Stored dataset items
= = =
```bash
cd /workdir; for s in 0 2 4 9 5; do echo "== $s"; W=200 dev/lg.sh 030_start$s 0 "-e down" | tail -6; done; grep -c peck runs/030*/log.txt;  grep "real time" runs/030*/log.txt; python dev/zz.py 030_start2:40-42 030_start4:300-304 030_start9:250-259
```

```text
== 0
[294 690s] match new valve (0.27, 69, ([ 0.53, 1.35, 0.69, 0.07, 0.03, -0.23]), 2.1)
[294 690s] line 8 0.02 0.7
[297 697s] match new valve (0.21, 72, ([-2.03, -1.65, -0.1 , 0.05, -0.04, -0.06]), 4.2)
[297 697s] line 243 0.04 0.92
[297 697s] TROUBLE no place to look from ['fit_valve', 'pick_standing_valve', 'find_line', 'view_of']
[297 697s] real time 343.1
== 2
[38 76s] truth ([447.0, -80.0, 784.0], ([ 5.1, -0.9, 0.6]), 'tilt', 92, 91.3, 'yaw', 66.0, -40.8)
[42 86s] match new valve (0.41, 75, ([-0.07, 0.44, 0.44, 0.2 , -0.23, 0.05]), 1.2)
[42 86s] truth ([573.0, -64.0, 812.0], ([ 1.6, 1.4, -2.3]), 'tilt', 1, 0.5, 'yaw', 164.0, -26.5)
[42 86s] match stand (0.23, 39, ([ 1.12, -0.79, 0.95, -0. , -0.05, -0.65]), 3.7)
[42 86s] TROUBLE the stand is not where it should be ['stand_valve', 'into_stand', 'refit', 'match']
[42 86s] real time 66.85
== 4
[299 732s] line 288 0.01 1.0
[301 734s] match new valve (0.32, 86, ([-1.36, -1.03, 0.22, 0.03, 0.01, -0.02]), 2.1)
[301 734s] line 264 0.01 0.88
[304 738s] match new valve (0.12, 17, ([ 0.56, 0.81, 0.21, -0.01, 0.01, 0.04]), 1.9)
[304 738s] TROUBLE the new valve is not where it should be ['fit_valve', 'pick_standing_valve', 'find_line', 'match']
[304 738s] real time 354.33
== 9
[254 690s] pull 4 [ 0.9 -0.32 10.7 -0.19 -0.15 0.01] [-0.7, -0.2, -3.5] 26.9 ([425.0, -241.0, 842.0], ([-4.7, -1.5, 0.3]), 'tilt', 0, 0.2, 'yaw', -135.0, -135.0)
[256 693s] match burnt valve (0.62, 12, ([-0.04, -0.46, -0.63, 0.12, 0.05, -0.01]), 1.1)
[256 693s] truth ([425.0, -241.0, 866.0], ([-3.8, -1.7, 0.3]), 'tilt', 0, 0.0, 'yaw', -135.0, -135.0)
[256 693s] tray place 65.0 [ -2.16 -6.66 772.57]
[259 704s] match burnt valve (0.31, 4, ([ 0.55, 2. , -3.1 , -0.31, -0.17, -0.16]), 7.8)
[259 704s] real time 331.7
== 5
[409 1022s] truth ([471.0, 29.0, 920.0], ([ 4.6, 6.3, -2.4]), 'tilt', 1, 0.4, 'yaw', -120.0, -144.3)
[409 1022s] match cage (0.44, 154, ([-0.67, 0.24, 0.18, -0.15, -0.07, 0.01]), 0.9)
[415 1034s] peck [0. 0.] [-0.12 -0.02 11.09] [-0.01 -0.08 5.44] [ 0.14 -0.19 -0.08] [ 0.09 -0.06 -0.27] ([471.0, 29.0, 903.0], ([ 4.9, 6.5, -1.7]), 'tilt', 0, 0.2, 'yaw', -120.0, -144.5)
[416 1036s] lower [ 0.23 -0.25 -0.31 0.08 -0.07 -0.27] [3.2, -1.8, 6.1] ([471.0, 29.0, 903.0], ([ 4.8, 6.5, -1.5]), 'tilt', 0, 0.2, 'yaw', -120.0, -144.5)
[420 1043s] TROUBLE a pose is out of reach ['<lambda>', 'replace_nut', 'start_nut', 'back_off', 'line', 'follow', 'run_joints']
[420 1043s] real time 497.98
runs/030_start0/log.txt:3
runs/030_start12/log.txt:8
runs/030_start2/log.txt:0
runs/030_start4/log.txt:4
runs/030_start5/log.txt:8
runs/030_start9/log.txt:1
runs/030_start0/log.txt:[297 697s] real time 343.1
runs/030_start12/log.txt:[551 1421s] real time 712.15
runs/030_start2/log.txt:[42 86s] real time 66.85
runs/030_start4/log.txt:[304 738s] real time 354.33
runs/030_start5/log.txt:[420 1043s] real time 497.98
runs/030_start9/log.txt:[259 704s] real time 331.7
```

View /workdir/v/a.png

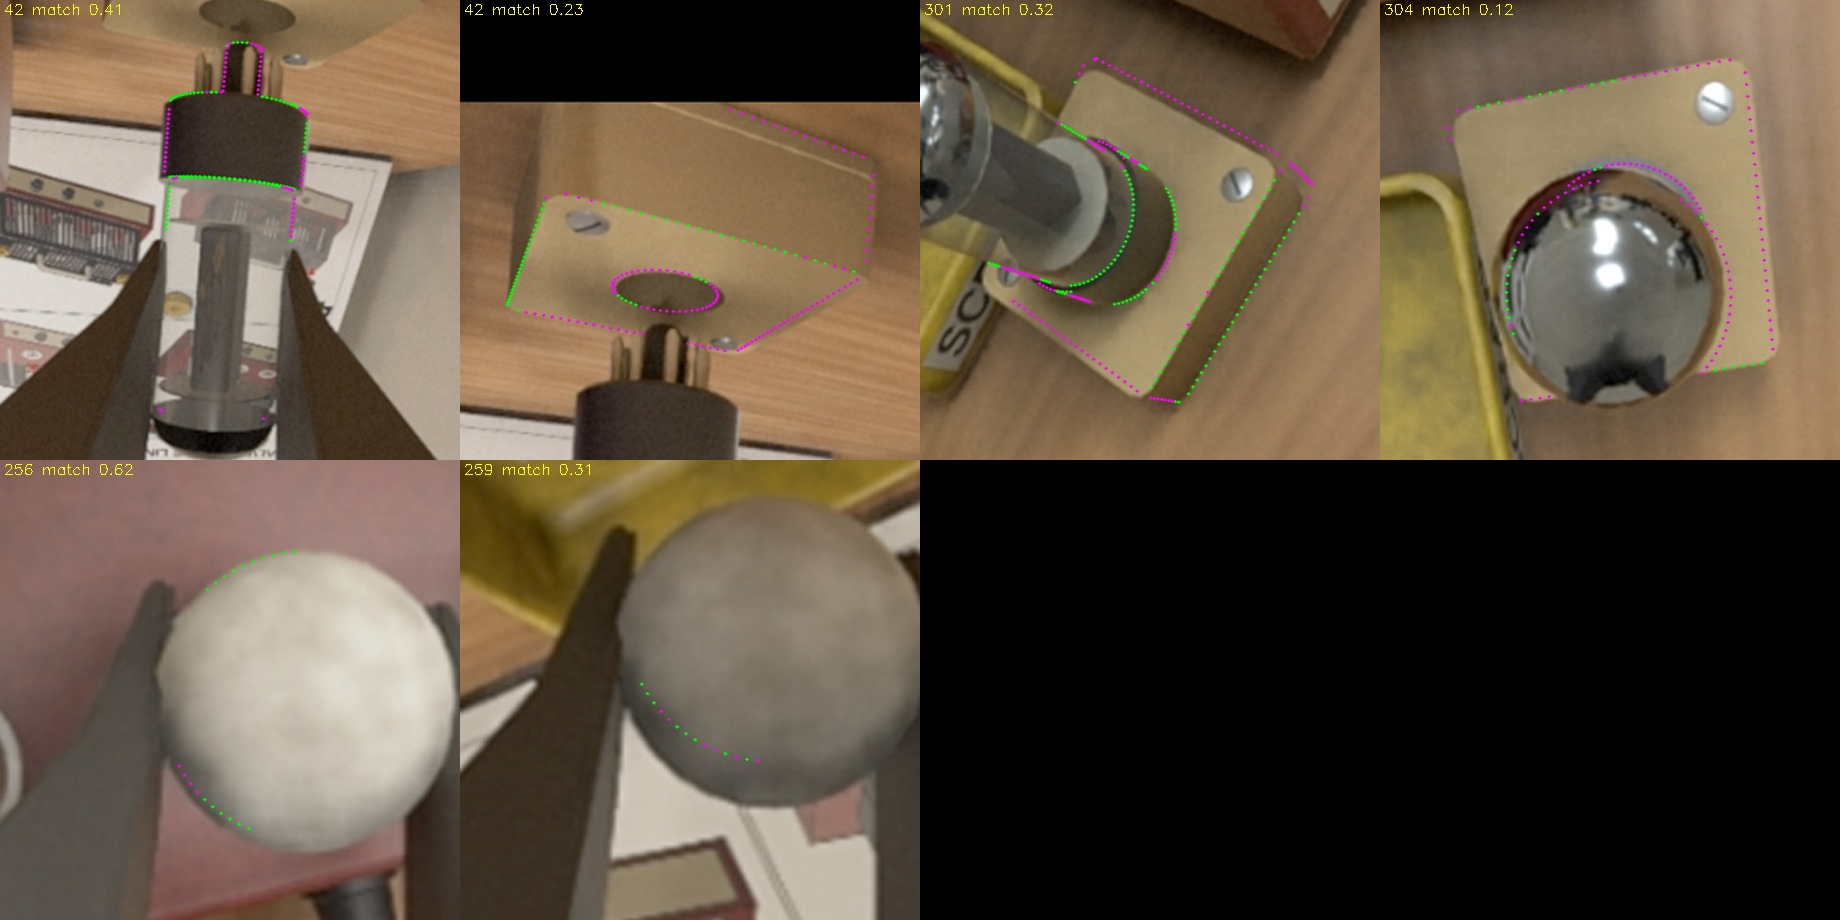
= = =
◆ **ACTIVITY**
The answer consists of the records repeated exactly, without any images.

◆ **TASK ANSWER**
```bash
cd /workdir; for s in 0 2 4 9 5; do echo "== $s"; W=200 dev/lg.sh 030_start$s 0 "-e down" | tail -6; done; grep -c peck runs/030*/log.txt;  grep "real time" runs/030*/log.txt; python dev/zz.py 030_start2:40-42 030_start4:300-304 030_start9:250-259
```

```text
== 0
[294 690s] match new valve (0.27, 69, ([ 0.53, 1.35, 0.69, 0.07, 0.03, -0.23]), 2.1)
[294 690s] line 8 0.02 0.7
[297 697s] match new valve (0.21, 72, ([-2.03, -1.65, -0.1 , 0.05, -0.04, -0.06]), 4.2)
[297 697s] line 243 0.04 0.92
[297 697s] TROUBLE no place to look from ['fit_valve', 'pick_standing_valve', 'find_line', 'view_of']
[297 697s] real time 343.1
== 2
[38 76s] truth ([447.0, -80.0, 784.0], ([ 5.1, -0.9, 0.6]), 'tilt', 92, 91.3, 'yaw', 66.0, -40.8)
[42 86s] match new valve (0.41, 75, ([-0.07, 0.44, 0.44, 0.2 , -0.23, 0.05]), 1.2)
[42 86s] truth ([573.0, -64.0, 812.0], ([ 1.6, 1.4, -2.3]), 'tilt', 1, 0.5, 'yaw', 164.0, -26.5)
[42 86s] match stand (0.23, 39, ([ 1.12, -0.79, 0.95, -0. , -0.05, -0.65]), 3.7)
[42 86s] TROUBLE the stand is not where it should be ['stand_valve', 'into_stand', 'refit', 'match']
[42 86s] real time 66.85
== 4
[299 732s] line 288 0.01 1.0
[301 734s] match new valve (0.32, 86, ([-1.36, -1.03, 0.22, 0.03, 0.01, -0.02]), 2.1)
[301 734s] line 264 0.01 0.88
[304 738s] match new valve (0.12, 17, ([ 0.56, 0.81, 0.21, -0.01, 0.01, 0.04]), 1.9)
[304 738s] TROUBLE the new valve is not where it should be ['fit_valve', 'pick_standing_valve', 'find_line', 'match']
[304 738s] real time 354.33
== 9
[254 690s] pull 4 [ 0.9 -0.32 10.7 -0.19 -0.15 0.01] [-0.7, -0.2, -3.5] 26.9 ([425.0, -241.0, 842.0], ([-4.7, -1.5, 0.3]), 'tilt', 0, 0.2, 'yaw', -135.0, -135.0)
[256 693s] match burnt valve (0.62, 12, ([-0.04, -0.46, -0.63, 0.12, 0.05, -0.01]), 1.1)
[256 693s] truth ([425.0, -241.0, 866.0], ([-3.8, -1.7, 0.3]), 'tilt', 0, 0.0, 'yaw', -135.0, -135.0)
[256 693s] tray place 65.0 [ -2.16 -6.66 772.57]
[259 704s] match burnt valve (0.31, 4, ([ 0.55, 2. , -3.1 , -0.31, -0.17, -0.16]), 7.8)
[259 704s] real time 331.7
== 5
[409 1022s] truth ([471.0, 29.0, 920.0], ([ 4.6, 6.3, -2.4]), 'tilt', 1, 0.4, 'yaw', -120.0, -144.3)
[409 1022s] match cage (0.44, 154, ([-0.67, 0.24, 0.18, -0.15, -0.07, 0.01]), 0.9)
[415 1034s] peck [0. 0.] [-0.12 -0.02 11.09] [-0.01 -0.08 5.44] [ 0.14 -0.19 -0.08] [ 0.09 -0.06 -0.27] ([471.0, 29.0, 903.0], ([ 4.9, 6.5, -1.7]), 'tilt', 0, 0.2, 'yaw', -120.0, -144.5)
[416 1036s] lower [ 0.23 -0.25 -0.31 0.08 -0.07 -0.27] [3.2, -1.8, 6.1] ([471.0, 29.0, 903.0], ([ 4.8, 6.5, -1.5]), 'tilt', 0, 0.2, 'yaw', -120.0, -144.5)
[420 1043s] TROUBLE a pose is out of reach ['<lambda>', 'replace_nut', 'start_nut', 'back_off', 'line', 'follow', 'run_joints']
[420 1043s] real time 497.98
runs/030_start0/log.txt:3
runs/030_start12/log.txt:8
runs/030_start2/log.txt:0
runs/030_start4/log.txt:4
runs/030_start5/log.txt:8
runs/030_start9/log.txt:1
runs/030_start0/log.txt:[297 697s] real time 343.1
runs/030_start12/log.txt:[551 1421s] real time 712.15
runs/030_start2/log.txt:[42 86s] real time 66.85
runs/030_start4/log.txt:[304 738s] real time 354.33
runs/030_start5/log.txt:[420 1043s] real time 497.98
runs/030_start9/log.txt:[259 704s] real time 331.7
```

View /workdir/v/a.png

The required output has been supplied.